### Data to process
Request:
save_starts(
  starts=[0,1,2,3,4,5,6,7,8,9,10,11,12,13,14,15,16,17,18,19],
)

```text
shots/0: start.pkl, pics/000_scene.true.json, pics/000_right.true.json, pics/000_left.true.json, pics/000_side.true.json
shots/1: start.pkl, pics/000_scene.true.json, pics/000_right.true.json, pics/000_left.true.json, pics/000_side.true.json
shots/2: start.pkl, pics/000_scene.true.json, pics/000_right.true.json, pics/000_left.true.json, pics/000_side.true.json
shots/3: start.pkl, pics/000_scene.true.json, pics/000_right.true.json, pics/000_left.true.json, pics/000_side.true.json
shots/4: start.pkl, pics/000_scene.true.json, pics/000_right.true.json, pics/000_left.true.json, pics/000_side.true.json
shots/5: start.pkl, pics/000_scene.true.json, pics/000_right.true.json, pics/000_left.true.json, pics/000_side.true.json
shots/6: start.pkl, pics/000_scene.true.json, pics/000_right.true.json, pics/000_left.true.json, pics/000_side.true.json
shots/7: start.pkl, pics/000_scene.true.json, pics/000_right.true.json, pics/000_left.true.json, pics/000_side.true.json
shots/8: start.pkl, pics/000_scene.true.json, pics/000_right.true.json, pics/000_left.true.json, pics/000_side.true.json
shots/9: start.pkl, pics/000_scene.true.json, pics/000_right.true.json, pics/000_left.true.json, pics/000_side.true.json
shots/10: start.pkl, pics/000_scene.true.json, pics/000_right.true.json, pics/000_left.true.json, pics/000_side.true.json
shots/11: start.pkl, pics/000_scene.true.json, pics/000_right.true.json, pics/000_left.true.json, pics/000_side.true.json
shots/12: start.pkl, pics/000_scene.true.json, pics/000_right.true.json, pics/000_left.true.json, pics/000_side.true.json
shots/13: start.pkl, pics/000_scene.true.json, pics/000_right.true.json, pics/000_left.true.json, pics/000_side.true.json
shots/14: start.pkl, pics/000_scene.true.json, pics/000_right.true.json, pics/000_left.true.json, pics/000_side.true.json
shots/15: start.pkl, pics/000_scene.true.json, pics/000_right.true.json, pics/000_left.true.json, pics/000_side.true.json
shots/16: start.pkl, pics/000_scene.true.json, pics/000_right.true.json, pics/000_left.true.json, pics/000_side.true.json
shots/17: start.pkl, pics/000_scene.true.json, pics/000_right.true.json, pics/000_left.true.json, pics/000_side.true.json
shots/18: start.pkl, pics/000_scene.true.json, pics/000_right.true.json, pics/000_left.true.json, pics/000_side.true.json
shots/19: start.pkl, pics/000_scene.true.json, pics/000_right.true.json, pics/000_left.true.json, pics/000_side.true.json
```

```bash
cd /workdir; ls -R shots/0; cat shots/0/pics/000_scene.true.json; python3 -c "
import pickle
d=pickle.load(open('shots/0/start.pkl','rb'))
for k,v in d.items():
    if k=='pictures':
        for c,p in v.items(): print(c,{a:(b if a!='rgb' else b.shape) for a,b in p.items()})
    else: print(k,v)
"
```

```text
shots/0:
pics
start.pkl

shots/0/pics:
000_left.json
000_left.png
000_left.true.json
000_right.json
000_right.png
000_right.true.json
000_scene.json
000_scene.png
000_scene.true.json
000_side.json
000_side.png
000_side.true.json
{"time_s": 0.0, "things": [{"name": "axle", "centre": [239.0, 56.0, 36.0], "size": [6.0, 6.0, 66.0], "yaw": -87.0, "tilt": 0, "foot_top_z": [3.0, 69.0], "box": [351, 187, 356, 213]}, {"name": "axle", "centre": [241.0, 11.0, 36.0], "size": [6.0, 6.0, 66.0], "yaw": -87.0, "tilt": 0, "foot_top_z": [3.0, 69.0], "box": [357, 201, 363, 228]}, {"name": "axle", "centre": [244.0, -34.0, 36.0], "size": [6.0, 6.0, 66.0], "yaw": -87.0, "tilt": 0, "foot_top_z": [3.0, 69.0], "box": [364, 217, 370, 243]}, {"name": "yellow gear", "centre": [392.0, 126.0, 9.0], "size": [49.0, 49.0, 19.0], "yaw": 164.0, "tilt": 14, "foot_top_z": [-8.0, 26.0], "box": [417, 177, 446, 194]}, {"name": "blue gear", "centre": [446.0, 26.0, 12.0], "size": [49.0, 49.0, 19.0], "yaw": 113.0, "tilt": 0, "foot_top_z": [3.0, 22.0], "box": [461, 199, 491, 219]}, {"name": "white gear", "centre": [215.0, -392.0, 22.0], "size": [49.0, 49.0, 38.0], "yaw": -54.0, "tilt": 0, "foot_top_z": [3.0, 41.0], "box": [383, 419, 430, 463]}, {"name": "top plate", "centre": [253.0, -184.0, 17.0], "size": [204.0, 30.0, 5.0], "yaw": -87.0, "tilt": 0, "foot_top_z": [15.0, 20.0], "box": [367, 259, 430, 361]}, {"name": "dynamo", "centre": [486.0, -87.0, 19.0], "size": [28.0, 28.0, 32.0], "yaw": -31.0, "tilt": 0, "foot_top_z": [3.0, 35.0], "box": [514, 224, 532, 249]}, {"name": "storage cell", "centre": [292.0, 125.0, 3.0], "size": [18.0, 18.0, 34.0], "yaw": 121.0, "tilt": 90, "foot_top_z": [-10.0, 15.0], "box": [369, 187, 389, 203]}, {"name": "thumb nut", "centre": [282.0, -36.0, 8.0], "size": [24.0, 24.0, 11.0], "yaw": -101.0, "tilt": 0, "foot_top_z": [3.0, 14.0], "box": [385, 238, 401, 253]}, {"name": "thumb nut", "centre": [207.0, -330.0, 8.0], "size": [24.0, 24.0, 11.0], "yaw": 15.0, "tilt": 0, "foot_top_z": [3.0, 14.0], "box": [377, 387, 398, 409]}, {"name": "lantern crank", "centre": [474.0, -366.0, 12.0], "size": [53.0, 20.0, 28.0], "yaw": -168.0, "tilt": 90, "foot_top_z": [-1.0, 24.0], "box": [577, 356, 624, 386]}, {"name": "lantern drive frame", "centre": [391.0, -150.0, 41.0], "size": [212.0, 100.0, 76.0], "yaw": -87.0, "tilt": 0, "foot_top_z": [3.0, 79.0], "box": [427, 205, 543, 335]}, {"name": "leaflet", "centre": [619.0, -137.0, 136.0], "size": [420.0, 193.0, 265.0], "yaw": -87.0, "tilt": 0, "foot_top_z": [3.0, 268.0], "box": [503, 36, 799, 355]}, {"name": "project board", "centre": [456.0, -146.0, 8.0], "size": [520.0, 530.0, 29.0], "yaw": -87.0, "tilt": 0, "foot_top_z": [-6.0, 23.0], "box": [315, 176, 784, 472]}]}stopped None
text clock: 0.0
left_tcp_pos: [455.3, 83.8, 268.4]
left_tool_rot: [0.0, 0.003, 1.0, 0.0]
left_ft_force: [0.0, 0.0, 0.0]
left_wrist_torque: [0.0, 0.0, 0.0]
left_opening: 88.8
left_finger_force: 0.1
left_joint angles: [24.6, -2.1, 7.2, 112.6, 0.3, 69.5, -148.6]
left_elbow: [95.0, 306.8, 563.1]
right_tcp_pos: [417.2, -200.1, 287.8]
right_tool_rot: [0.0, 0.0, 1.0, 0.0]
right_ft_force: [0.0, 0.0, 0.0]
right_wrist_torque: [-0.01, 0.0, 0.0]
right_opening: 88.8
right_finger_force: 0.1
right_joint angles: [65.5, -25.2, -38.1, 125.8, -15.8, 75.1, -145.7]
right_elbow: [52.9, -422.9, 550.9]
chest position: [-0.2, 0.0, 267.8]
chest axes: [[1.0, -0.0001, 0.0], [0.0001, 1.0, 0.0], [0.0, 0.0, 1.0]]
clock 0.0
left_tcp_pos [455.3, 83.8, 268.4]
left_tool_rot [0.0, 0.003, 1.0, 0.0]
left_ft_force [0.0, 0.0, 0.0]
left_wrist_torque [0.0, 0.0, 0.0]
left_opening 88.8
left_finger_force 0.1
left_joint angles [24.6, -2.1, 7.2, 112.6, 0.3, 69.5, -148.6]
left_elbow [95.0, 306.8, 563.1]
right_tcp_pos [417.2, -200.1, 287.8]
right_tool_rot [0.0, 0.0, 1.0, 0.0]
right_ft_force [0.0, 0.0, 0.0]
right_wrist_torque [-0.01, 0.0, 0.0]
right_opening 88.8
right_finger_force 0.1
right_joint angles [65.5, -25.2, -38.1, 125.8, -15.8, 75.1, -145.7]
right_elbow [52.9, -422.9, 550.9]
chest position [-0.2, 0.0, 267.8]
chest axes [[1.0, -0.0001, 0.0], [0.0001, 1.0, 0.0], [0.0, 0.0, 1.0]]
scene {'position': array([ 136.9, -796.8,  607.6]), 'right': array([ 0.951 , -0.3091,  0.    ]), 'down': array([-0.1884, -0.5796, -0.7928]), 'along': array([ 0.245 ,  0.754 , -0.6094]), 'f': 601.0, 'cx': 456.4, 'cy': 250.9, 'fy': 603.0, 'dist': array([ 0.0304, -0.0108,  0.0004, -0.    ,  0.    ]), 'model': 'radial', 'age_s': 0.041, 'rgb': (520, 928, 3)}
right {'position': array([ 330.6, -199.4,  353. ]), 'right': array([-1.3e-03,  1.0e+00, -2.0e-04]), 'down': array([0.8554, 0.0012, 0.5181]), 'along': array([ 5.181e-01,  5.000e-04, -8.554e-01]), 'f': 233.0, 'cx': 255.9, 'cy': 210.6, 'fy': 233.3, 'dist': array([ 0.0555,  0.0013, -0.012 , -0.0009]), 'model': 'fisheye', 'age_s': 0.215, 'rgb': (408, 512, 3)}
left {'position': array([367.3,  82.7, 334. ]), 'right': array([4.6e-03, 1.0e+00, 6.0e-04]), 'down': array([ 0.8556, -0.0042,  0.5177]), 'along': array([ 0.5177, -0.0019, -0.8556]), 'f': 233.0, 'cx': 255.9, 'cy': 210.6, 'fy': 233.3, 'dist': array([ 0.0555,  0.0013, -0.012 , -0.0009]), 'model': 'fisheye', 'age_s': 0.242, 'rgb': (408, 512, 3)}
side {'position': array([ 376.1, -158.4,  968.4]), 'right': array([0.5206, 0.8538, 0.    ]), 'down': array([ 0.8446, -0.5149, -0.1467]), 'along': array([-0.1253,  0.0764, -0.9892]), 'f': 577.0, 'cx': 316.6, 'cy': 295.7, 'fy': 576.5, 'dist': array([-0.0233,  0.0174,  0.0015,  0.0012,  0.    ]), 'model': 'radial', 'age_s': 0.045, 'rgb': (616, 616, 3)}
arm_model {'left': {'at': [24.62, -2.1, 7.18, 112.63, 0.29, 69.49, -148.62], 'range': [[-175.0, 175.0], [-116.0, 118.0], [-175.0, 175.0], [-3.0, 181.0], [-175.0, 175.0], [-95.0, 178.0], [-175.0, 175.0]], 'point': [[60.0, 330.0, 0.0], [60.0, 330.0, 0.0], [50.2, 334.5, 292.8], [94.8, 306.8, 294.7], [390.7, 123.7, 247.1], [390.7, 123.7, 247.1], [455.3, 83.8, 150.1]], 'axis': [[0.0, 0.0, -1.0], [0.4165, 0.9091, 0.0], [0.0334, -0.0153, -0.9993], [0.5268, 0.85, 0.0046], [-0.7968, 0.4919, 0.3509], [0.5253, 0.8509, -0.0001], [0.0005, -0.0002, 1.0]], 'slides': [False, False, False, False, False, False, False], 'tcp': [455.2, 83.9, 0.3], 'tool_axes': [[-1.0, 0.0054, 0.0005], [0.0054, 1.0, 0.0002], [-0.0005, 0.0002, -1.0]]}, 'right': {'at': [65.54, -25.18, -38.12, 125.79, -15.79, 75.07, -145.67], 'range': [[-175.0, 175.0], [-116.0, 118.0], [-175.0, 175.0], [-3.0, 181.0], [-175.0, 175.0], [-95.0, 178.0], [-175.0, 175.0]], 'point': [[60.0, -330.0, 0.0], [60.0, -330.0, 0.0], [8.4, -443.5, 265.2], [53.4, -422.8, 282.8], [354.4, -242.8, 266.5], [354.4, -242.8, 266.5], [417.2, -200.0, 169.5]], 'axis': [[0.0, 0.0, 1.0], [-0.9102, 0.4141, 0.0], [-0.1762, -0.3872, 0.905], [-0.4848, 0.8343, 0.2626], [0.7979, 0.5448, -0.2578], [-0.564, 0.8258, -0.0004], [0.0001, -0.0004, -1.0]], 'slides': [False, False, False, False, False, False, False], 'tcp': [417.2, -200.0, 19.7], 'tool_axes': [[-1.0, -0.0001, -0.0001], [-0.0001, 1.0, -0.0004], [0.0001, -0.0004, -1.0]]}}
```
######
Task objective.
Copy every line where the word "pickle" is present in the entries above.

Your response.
import pickle
d=pickle.load(open('shots/0/start.pkl','rb'))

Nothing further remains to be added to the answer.